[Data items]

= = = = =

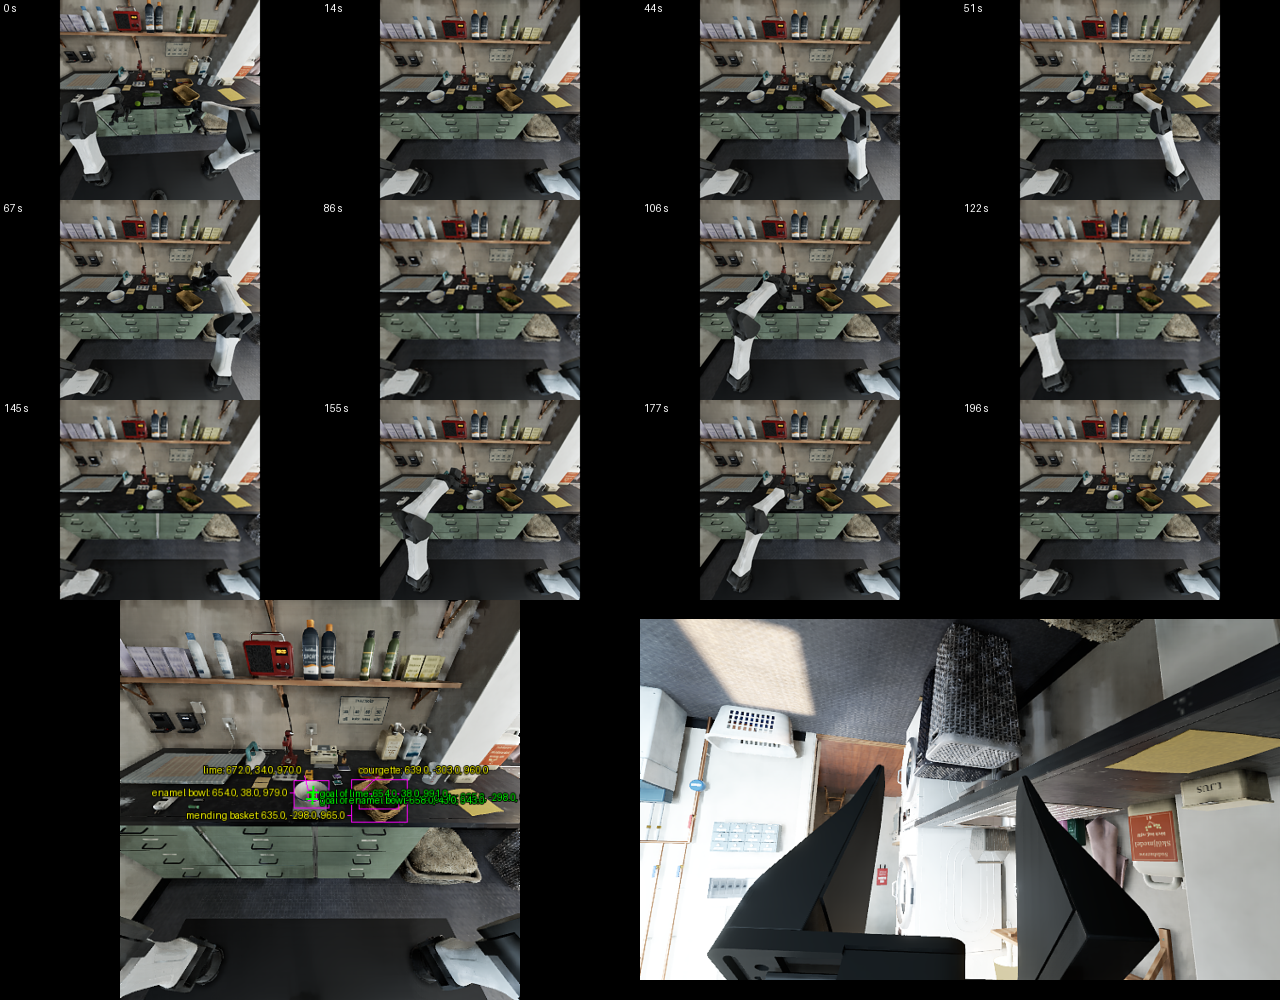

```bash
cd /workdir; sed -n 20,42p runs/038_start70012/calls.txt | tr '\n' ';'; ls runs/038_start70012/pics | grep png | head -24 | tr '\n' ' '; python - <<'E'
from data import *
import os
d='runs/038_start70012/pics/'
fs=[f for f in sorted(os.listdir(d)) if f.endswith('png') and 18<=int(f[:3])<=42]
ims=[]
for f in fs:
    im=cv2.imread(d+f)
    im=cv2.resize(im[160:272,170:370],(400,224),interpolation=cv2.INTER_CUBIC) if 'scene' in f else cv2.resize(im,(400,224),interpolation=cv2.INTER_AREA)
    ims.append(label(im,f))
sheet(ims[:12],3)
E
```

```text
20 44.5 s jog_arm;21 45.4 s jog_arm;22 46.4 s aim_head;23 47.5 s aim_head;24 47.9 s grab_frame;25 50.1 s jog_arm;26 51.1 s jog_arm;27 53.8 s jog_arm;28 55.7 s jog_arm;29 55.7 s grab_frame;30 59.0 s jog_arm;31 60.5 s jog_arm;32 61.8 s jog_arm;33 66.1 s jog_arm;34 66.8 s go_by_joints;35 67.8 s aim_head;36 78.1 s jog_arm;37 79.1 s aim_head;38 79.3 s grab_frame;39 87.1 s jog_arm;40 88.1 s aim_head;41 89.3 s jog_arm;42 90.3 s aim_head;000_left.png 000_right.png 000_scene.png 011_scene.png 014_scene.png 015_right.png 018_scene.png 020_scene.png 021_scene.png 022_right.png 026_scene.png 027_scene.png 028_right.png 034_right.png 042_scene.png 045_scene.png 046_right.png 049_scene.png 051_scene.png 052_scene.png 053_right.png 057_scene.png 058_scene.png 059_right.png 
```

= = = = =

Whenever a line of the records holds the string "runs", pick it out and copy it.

cd /workdir; sed -n 20,42p runs/038_start70012/calls.txt | tr '\n' ';'; ls runs/038_start70012/pics | grep png | head -24 | tr '\n' ' '; python - <<'E'
d='runs/038_start70012/pics/'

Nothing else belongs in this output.